I can recommend a new website which you can visit at www.widowedyoung.ie Widowed Young Ireland is a recently formed group of young men and women in Ireland who have been widowed at a young age. It offers young widows and widowers a chance to learn to live with their loss amongst friends, and provides support and encouragement.
In the last 2 days of my mother’s life we were instructed not to feed my mother drinks or food. I feel guilty since, thinking that we could have caused her suffering . Could we not have given her something nourishing like a small bowl of soup that would have been easily digested?
To lose a parent at any stage of life, be it as a child or an adult, is a life changing experience. It is difficult to describe the intensity of the pain you feel for the death of someone close, who in many cases has influenced not only your life, but the type of person you have become. Grief does not follow any stages and is unpredictable. It can bring with it many emotions including guilt, this is normal.

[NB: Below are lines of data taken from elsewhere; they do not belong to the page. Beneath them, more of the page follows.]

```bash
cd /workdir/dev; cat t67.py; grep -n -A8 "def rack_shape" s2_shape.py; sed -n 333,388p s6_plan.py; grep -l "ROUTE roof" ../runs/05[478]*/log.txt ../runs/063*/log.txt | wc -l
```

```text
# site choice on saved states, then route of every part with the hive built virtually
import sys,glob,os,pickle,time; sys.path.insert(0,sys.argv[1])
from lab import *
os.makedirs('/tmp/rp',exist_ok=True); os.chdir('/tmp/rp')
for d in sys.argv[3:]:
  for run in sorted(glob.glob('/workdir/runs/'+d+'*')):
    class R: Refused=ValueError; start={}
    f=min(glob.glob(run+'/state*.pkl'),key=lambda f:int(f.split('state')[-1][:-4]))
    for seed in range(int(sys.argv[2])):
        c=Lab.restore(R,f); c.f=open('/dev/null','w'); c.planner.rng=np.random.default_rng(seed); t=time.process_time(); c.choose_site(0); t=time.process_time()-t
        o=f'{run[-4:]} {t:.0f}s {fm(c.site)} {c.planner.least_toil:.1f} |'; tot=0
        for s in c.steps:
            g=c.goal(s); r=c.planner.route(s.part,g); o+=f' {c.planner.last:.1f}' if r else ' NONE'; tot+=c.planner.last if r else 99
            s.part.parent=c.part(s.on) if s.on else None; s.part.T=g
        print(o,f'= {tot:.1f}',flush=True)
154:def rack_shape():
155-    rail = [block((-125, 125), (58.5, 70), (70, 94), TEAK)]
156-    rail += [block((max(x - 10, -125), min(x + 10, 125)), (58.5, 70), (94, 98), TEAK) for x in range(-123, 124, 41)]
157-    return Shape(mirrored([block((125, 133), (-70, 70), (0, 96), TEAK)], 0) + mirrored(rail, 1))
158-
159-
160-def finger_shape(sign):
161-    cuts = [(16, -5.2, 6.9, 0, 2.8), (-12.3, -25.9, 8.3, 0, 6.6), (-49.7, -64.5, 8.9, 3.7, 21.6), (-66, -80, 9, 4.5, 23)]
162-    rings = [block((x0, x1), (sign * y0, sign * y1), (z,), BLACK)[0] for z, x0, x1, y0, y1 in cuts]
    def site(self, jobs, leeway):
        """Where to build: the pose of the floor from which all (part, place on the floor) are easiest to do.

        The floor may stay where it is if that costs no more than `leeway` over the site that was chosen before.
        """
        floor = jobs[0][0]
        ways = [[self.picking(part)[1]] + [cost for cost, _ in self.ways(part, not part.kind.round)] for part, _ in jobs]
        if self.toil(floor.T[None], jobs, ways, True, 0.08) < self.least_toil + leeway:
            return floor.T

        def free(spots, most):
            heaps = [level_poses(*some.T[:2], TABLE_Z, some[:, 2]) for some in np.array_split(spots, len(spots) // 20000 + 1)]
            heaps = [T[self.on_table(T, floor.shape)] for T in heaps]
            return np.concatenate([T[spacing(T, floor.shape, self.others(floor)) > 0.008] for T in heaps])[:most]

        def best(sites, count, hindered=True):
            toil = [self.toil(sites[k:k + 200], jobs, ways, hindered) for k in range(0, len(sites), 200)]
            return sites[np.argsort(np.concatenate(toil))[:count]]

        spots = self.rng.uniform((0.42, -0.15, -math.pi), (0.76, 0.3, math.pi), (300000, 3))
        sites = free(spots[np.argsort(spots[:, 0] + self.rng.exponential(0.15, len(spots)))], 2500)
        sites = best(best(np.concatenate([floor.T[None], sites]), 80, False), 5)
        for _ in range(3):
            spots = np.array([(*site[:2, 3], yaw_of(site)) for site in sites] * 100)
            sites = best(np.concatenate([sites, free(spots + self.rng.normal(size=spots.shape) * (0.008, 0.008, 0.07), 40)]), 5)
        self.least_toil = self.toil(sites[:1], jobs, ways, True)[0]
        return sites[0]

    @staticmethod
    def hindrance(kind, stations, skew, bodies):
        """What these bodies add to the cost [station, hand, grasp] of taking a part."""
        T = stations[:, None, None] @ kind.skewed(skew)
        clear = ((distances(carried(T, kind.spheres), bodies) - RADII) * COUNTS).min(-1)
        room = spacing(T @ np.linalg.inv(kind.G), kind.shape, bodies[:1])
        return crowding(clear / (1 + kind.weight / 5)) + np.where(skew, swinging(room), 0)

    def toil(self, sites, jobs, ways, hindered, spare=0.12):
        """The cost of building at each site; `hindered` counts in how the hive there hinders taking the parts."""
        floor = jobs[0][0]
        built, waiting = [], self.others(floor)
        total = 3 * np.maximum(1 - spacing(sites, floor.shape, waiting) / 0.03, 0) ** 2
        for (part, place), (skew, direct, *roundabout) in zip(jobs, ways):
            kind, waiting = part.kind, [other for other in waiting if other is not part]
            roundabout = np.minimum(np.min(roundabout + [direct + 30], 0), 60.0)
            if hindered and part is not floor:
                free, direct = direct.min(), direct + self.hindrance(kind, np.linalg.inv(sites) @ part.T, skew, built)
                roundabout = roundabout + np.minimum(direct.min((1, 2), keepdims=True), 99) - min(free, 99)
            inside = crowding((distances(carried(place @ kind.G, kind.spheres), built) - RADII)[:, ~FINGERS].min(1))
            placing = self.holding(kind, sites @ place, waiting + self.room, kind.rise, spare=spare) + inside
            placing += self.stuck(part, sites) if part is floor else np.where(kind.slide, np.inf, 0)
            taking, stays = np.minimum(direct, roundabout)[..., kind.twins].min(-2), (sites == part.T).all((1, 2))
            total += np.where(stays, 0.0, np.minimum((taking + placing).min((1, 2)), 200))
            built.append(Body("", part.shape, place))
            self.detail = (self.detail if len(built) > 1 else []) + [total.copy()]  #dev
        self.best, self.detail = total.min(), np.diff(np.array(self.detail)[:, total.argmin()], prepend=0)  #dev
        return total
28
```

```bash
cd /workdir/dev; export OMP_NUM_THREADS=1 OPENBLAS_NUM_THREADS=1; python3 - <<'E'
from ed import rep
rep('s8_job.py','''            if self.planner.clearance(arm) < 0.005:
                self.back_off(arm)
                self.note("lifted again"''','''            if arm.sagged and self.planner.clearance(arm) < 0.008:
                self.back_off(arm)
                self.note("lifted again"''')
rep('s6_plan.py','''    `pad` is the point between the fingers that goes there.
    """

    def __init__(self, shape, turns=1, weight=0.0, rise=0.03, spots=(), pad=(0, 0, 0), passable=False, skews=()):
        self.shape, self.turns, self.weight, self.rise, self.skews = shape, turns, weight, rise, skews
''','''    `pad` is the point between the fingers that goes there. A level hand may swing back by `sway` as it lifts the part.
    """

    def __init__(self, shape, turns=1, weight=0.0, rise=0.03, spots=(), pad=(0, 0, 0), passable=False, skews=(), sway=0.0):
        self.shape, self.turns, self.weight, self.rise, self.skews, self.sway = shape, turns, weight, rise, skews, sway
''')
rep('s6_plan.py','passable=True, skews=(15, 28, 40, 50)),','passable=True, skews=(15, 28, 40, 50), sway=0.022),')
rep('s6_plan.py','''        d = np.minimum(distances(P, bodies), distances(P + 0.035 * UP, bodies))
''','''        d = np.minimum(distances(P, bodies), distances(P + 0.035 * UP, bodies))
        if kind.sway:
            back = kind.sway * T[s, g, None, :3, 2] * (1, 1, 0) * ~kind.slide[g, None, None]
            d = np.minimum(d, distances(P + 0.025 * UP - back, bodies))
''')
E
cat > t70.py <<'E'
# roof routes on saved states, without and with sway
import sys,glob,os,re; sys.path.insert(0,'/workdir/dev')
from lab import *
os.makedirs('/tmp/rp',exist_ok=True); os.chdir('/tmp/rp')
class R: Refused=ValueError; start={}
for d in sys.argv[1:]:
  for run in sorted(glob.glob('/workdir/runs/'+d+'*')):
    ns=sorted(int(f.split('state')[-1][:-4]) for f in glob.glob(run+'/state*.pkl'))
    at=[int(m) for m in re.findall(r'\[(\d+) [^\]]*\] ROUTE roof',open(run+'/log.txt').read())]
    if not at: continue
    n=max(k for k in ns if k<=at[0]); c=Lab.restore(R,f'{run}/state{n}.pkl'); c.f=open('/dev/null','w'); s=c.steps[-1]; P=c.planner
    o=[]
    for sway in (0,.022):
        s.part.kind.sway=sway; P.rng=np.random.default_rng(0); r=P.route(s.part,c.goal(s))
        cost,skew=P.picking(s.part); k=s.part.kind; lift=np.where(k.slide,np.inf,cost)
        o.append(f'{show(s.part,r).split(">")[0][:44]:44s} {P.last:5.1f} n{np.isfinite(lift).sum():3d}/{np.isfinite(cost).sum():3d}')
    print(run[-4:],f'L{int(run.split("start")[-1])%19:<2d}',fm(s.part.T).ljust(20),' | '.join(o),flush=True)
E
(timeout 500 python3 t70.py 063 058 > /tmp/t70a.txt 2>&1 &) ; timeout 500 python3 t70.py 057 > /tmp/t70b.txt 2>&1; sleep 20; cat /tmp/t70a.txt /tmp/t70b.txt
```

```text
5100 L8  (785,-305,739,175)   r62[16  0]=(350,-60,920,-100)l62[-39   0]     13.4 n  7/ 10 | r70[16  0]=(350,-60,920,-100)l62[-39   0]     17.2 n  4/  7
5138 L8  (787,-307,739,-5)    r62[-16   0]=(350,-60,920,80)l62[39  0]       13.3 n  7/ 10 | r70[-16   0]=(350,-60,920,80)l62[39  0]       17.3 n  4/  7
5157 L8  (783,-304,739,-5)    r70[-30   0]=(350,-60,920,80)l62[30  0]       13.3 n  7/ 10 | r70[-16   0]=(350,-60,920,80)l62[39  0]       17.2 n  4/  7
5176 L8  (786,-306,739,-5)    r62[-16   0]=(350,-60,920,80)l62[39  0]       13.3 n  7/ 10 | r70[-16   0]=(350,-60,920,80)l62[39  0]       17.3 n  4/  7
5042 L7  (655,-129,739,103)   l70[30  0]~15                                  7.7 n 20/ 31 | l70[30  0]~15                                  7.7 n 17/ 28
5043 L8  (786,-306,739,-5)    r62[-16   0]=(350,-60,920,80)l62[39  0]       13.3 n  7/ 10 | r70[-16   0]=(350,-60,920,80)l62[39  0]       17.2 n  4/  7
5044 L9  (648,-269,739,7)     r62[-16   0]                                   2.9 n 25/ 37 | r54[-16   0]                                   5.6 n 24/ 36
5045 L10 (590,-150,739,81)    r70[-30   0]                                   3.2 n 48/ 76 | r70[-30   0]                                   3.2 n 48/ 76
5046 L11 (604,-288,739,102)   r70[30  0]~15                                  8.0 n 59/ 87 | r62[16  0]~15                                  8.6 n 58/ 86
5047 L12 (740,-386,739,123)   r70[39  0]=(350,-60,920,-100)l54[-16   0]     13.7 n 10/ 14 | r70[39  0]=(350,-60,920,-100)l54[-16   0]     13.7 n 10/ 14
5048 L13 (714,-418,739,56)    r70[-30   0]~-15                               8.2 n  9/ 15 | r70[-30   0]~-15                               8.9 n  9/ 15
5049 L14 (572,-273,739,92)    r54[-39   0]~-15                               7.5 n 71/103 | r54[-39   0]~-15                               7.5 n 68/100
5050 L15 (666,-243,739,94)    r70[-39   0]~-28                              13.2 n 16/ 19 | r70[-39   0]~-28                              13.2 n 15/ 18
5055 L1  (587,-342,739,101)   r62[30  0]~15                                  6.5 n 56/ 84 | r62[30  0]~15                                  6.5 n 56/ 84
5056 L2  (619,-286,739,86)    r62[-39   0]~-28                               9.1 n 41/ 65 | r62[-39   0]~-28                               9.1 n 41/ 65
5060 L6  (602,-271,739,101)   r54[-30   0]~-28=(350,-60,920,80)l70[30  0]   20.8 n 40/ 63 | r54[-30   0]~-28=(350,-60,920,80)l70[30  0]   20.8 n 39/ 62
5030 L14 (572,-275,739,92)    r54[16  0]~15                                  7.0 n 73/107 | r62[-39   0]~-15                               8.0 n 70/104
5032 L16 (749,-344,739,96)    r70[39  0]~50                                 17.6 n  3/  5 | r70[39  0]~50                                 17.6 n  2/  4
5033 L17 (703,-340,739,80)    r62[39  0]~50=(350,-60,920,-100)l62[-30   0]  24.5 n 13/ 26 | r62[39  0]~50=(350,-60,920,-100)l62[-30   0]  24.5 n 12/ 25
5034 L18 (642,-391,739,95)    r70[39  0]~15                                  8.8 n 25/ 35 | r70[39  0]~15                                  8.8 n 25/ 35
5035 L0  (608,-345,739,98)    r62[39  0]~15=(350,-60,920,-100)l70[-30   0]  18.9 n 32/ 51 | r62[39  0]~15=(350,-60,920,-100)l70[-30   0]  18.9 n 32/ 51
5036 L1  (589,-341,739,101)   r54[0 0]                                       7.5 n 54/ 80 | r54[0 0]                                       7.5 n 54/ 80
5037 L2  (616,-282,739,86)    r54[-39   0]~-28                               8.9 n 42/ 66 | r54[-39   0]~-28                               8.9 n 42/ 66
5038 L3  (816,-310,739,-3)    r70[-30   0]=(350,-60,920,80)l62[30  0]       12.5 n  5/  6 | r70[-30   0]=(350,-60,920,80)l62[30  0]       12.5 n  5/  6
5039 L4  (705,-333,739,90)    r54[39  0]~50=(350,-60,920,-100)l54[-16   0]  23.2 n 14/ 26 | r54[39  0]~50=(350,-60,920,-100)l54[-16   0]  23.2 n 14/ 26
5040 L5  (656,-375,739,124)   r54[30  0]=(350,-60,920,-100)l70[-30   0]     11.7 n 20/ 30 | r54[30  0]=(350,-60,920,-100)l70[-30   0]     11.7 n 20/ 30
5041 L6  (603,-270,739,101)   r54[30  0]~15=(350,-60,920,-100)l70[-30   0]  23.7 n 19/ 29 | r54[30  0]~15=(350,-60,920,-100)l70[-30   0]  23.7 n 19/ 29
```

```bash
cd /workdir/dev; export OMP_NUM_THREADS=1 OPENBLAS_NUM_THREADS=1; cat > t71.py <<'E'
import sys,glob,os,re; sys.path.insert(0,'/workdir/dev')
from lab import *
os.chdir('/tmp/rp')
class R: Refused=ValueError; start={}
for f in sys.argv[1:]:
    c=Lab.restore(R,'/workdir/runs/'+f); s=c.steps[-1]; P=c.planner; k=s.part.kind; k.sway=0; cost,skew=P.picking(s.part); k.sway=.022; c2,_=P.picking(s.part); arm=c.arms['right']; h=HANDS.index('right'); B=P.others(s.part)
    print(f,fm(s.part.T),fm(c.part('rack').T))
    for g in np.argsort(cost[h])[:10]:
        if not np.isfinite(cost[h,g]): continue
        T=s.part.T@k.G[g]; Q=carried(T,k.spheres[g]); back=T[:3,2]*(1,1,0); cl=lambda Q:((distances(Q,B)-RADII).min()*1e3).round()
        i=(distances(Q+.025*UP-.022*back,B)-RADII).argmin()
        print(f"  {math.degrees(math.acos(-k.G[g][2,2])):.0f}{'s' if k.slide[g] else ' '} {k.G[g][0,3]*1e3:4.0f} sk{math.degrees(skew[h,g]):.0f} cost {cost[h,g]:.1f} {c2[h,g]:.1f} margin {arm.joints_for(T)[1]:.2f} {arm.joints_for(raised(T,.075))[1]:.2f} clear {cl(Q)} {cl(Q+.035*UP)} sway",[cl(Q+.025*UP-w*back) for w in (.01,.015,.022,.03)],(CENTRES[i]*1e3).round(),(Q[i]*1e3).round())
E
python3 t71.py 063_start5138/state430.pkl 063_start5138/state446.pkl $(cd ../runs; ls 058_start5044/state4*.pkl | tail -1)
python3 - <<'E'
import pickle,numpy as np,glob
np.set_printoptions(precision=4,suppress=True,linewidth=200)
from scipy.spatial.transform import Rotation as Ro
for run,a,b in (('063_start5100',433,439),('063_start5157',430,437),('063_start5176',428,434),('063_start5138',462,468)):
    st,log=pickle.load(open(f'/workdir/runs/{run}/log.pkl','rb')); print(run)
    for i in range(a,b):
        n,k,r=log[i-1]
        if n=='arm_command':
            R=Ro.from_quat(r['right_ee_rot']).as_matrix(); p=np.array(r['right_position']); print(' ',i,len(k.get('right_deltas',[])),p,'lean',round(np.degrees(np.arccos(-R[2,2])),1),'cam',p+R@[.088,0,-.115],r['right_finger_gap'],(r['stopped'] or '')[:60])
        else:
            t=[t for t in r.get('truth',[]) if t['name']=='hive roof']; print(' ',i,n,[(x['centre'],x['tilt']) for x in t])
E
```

The last days and hours of life are very difficult for you to sit and watch someone you love slip away. While you may have felt helpless, be assured your presence alone would have been a great source of comfort to your Mum. It is human nature that makes us feel we should be doing something, be it fixing pillows, straightening bedclothes, or trying to give food and drinks. When someone begins to die their bodies weaken and are not able to tolerate or digest food and fluids. What happens is, if anything is given, for example fluids, they cannot be absorbed in the normal way and will pool in the chest area, only contributing to distress and discomfort. So by not giving anything to your Mum in those last days meant you were in fact preventing this occurring. So be assured there was nothing more you could have done and in no way did you harm your Mum. Try to acknowledge your loss now, and know that those overwhelming feelings will lesson with time. Do ask for help and share your feelings with your loved ones, who may have similar concerns as you.